Turnover curves—the relationship between rent and tenure
Turnover curves—the relationship between rent and tenure.

Turnover Curves are the equivalent of knowing the card count.

Some markets show dramatic tenure differences based on rent position. In others, the difference is minimal. Your one-bedrooms in Toronto highrises might follow one curve. Your two-bedrooms in Montreal mid-rises might follow another. The more units of each type you have, the clearer the pattern becomes.

This is a data advantage.

If you own 2,000 units across Ontario, you can predict tenant behavior in buildings you don't yet own—as long as they're in similar markets with similar unit types. Your existing portfolio tells you what's likely to happen in acquisition targets.

Competitors without that data are still guessing while you've been counting cards. You can count cards. Each property you look at is a hand of blackjack and by knowing the card count, you can bet big when the odds are in your favor and avoid losing money when they are not.
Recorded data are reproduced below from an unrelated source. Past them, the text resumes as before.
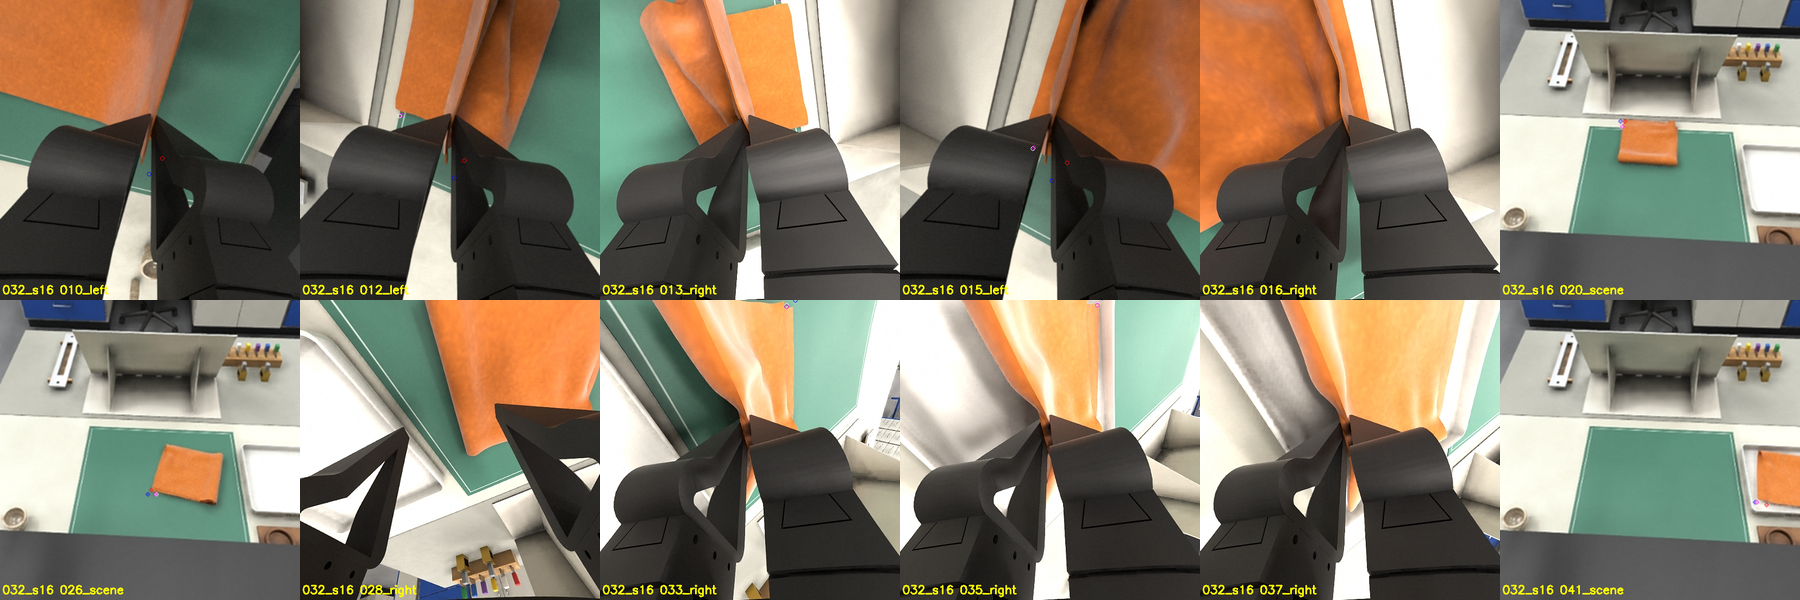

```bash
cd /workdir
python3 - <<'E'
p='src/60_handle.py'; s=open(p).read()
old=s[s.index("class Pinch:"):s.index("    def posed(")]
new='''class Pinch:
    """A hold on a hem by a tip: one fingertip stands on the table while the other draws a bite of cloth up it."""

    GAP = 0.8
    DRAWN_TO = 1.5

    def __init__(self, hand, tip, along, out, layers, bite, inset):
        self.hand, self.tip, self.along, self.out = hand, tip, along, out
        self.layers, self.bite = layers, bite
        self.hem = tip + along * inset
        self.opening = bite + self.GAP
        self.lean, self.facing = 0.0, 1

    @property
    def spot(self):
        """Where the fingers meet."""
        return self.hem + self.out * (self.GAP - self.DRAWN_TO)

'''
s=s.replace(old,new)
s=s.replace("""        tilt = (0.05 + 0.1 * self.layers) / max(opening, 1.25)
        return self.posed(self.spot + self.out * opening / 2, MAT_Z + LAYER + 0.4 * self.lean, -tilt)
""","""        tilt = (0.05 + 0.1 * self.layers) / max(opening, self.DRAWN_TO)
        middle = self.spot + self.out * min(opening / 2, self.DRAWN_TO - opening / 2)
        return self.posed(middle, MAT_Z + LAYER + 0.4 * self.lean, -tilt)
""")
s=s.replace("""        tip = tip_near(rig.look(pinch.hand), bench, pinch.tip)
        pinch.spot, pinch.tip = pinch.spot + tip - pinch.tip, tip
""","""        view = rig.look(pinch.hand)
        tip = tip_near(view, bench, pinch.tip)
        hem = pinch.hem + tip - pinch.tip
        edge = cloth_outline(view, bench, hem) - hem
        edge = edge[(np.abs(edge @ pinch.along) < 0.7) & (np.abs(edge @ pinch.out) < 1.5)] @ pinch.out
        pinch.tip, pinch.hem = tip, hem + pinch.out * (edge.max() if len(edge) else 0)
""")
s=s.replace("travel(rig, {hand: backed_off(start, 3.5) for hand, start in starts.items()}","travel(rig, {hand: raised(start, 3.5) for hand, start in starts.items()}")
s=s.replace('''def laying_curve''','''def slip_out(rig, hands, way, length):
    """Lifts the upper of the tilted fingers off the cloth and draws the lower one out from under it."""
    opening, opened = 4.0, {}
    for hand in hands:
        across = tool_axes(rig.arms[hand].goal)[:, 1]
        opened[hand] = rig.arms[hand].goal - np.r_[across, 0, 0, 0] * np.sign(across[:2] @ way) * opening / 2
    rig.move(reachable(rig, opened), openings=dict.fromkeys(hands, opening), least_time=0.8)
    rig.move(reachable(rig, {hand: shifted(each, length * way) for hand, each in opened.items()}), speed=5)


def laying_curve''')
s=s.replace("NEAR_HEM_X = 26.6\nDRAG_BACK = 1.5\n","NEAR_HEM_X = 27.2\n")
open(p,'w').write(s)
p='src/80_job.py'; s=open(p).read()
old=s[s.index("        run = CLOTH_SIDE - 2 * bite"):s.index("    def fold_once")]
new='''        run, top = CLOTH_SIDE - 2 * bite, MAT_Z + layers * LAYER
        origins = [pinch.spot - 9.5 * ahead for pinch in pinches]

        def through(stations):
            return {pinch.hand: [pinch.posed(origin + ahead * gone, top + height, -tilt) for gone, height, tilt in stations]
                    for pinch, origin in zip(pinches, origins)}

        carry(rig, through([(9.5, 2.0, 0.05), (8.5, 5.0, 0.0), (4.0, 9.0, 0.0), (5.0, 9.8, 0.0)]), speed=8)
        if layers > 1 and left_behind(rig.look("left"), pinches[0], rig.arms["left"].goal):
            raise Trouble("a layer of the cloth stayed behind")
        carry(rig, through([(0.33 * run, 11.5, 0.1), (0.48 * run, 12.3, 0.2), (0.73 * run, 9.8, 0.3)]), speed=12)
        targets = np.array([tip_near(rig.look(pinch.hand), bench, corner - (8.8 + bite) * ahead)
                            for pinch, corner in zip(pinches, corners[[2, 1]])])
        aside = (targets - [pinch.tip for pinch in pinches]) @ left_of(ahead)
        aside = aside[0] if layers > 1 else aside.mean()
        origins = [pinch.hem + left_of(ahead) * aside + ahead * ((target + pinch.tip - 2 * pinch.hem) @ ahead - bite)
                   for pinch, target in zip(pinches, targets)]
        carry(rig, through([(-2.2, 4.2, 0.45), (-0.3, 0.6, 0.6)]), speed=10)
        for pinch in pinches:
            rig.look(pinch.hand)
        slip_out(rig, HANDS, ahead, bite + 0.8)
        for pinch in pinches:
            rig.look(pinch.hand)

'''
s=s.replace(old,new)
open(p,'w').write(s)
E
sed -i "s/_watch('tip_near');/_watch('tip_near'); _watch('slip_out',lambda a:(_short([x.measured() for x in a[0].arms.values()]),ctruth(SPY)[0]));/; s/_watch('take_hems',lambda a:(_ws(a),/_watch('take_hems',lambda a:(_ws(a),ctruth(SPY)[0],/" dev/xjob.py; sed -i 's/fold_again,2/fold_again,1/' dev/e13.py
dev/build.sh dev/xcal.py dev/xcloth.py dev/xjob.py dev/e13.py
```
This is why casinos refuse service to people counting cards–it's too big of an advantage.

But here's what doesn't work: industry averages, generic assumptions, or rules of thumb. Turnover curves are market-specific, building-type-specific, and unit-type-specific. They change over time as regulations and market conditions shift.

The only reliable way to derive them is from your own portfolio data—and that requires enough units to see clear patterns.

The bidding advantage

Think about what this means in a competitive acquisition process.

You and three competitors are bidding on the same building. All four of you see 10% embedded rent. All four of you run DCF models with 20% turnover assumptions. All four of you calculate similar IRRs.

But you've derived turnover curves from your portfolio. You can see that this specific rent roll—with its particular distribution of tenant positions—has a 4.5-year half-life. Most of the embedded rent will materialize within your hold period.

Your competitors are underwriting it with an 8-year half-life without realizing it. They're being conservative because they don't trust their own assumptions.

You can bid higher and still hit your return targets. You win the deal.

Or consider the opposite: A building with 10% embedded rent comes to market. Everyone gets excited. Your competitors start penciling aggressive bids.

But your curves tell you this rent roll has an 11-year half-life. The embedded rent is real, but it's locked deep—concentrated in units with 20%+ discounts where tenants will sit for a decade. You'll barely capture any of it in a 5-year hold.

You pass. Your competitors overpay.

This is the difference between counting cards and playing blind.

Two different buildings with the same embedded rent can have very different outcomes
Two different buildings with the same embedded rent can have very different outcomes.

It's not just about making better decisions on individual buildings—it's about systematically winning the deals you should win and avoiding the ones you shouldn't. Over a dozen acquisitions, that edge compounds.

The information you need is already in your data. The current rent roll isn't just a snapshot of today's income—it's a predictor of which units will turn over and when.

You're sitting at a blackjack table. The count is sitting right in front of you. Every other bidder is playing blind.

The question isn't whether embedded rent exists — it's whether it belongs to you or the next buyer.